As I dragged my case down the stairs to reception I could see four of the young men who worked at the hostel asleep on the floor, blankets beneath them and sheets pulled over their faces. One was unsuccessfully trying to wake another to come and attend to me. He gave up and peeled his sheets away. From behind the counter he laid out the logbook for me to sign, and handed me breakfast in a carrier bag – jam sandwiches, a banana and an eggless fruit muffin.
Once on the rain I couldn’t bring myself to photograph the black shacks and shelters which lined the sides of the tracks. Even the brick-built dwellings looked precarious with their wooden struts and corrugated iron rooves, some overlain with tarpaulin held down with stones.
At Rudrapur a group of eight laughing middle-aged passengers boarded the train and sat at the tables in front and to the side of me. They chatted and visited each other until one woman unpacked two large bags and began handing out paper plates with food.
‘Are you having a picnic?’ I asked as the woman passed. She smiled.
‘Where are you going?’ she asked.
‘Nainital.’
‘We are going to Nainital!’
When she had served her friends she brought me a plate of food with a floral serviette and a spoon. She pointed with a scarlet fingernail to each item on the plate.
‘This is puri, this is kachori, this is aloo subzi, this is jalibi. All home-made.’
I thanked her, delighted to have been included.
When the picnic was repacked one of the husbands took a walk along the carriage and on his way back stood behind my seat.
‘Where are you from?’ he asked.
‘London. I’m following in some of my father’s footsteps from World War Two. He was in the RAF.’
I took my ipad out of my bag to show him some of the black and white photographs my father had taken. I’d discovered fifty-two negatives at his home in Ramsbottom after he died; each was held in a translucent paper sleeve and clasped in a stiff black wallet. At the front of this ‘Film Storage Album’ were four sheets of lined paper where he had written captions in pencil against the number of each negative. A photography shop had printed them and put them on a CD.
‘This is my father in uniform. In Cuttack.’ He was smiling in his shorts and thick woolly socks.
‘1944,’ the man read from the caption under the photograph. I scrolled down.
‘A bazaar in Coonor.’
‘1944 also.’
‘Bullock’s Carts, Fyzabad.’
‘1942.’
‘Hills, Chakrata. 1942.’ The shadowed peaks ranged across the horizon.
‘Chakrata?’ He turned to his friend. ‘Chakrata? Where is it?’
‘It’s near Mussoorie,’ I said.
‘Ah yes,’ he and his friend said in unison.
‘I wanted to go there but I needed permission. It’s a military base.’
‘Cantonment.’
‘Yes. And here is Nainital.’
‘The lake!’ the man said, in recognition. The white sails of yachts reflected in the waves.
I moved on. ‘This is Chowringhee, Calcutta, 1945.’ Then continued down to the last photograph.
‘Kumbhirgram, in Assam.’
He nodded. “What was his job?’
‘He mended aeroplanes.’ I closed the ipad.

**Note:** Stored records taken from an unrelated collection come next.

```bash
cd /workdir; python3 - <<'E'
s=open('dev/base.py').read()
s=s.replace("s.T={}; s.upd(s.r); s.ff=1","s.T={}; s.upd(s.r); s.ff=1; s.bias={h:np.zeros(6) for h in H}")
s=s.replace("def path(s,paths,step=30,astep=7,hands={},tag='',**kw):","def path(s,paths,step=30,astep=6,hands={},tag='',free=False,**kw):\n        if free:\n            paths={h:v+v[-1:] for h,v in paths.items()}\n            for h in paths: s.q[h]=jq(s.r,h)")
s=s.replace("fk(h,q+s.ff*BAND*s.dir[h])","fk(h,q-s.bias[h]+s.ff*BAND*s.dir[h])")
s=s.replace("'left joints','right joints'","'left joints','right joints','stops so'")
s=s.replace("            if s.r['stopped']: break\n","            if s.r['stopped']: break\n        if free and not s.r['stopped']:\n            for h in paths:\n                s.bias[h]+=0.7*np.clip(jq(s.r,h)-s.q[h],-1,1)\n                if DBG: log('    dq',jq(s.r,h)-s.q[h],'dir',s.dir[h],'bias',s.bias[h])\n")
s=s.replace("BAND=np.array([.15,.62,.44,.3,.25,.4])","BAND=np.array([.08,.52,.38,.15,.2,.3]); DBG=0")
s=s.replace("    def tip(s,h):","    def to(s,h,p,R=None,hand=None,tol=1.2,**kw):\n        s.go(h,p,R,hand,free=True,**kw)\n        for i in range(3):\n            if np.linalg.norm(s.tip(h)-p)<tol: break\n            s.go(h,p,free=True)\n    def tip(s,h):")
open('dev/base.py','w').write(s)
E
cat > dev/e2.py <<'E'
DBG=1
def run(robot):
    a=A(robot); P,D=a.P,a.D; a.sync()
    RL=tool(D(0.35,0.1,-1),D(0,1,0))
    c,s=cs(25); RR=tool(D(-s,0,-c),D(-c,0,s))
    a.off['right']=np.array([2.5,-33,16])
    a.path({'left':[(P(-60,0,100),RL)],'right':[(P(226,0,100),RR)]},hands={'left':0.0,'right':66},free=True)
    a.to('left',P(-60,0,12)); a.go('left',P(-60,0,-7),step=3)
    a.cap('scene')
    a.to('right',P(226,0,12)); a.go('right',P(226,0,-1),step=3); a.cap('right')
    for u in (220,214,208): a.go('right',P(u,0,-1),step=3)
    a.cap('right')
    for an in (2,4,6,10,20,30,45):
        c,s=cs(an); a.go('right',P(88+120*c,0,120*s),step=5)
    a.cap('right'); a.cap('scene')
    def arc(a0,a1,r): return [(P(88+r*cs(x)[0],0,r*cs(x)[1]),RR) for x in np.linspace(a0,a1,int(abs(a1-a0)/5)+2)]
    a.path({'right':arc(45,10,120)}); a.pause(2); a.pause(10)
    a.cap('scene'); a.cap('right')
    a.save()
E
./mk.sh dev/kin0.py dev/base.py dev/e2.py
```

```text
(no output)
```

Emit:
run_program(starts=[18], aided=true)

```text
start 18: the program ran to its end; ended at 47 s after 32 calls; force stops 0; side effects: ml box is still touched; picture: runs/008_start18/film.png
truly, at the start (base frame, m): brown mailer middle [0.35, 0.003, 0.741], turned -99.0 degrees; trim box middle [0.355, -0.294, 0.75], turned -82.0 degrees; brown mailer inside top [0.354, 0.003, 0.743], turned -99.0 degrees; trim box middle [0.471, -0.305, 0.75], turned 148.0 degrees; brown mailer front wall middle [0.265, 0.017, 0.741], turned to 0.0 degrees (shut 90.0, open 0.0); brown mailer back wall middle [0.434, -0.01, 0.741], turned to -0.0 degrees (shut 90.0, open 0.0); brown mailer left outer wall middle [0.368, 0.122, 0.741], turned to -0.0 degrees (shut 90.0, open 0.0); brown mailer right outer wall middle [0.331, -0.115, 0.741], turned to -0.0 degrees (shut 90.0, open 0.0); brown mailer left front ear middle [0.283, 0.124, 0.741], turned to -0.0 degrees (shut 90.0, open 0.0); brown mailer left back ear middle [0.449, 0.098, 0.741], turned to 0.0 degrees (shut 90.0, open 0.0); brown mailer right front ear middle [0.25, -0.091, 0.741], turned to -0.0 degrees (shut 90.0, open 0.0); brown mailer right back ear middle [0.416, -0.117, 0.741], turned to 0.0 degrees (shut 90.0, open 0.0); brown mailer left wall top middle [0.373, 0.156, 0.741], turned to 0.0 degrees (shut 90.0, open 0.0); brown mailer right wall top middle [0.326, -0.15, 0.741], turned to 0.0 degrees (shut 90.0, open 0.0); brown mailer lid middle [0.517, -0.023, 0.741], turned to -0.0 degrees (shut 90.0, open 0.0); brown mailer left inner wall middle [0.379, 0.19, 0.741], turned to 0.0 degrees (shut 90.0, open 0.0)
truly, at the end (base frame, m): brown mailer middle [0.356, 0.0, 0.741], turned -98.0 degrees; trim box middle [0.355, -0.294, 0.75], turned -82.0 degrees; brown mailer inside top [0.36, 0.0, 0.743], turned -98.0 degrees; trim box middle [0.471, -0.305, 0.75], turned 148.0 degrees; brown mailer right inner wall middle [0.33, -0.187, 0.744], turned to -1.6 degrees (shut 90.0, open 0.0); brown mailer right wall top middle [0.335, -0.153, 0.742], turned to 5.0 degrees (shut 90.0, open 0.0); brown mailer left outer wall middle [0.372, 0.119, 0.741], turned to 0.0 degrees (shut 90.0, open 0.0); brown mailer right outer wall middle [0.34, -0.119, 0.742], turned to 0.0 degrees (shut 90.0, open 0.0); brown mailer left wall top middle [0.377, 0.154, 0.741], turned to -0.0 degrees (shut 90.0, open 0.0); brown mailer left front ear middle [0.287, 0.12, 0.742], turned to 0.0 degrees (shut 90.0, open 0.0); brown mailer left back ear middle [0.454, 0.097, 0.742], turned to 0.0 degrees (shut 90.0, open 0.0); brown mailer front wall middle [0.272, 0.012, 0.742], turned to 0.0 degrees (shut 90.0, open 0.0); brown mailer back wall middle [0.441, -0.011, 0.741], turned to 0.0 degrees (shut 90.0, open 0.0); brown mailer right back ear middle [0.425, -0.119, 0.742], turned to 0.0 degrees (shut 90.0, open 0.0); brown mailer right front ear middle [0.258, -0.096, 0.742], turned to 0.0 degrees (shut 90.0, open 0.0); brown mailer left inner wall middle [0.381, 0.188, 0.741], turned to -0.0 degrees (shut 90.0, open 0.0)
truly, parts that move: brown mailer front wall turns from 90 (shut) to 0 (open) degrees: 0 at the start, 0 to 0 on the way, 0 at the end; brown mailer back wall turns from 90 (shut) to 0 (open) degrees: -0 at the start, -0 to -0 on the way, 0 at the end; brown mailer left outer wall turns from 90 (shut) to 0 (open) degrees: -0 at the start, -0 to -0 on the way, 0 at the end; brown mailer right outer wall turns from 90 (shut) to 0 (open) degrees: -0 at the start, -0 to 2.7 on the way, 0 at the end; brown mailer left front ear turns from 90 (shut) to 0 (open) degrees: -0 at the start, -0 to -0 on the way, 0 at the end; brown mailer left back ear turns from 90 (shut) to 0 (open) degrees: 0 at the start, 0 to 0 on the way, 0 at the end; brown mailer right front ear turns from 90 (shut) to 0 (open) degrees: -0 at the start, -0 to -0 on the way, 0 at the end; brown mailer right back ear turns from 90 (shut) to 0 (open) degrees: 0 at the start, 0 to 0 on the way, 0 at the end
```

‘Your father had many routes across India.’
He smiled and went back to sit with his friend.
The train pulled into Kathgodam Station. Hills rose steeply on either side. The crowd on the platform spilled through the doors and onto the concourse outside. One after another drivers came up to offer me a ride. ‘Taxi, taxi?’ I shook my head to all of them and looked in vain for someone with my name on a sign. The same man came up to me three times. He was humble, reserved, not aggressive like some of the other drivers. He had a tilaka on his forehead – yellow underneath red. The crowd thinned. I looked around anxiously. The same man came up to me again.
‘Taxi?’
‘What is your name?’ I asked. ‘Are you Diwan Singh?’ I showed him the back of my hand where I’d written the name. He nodded.
In the car park his car had been blocked in so he waited for the adjacent car to drive off before manoeuvring out. I looked for a seatbelt. There was one strap stuck behind the corner of the seat, but nowhere to fasten the buckle. I didn’t pursue it.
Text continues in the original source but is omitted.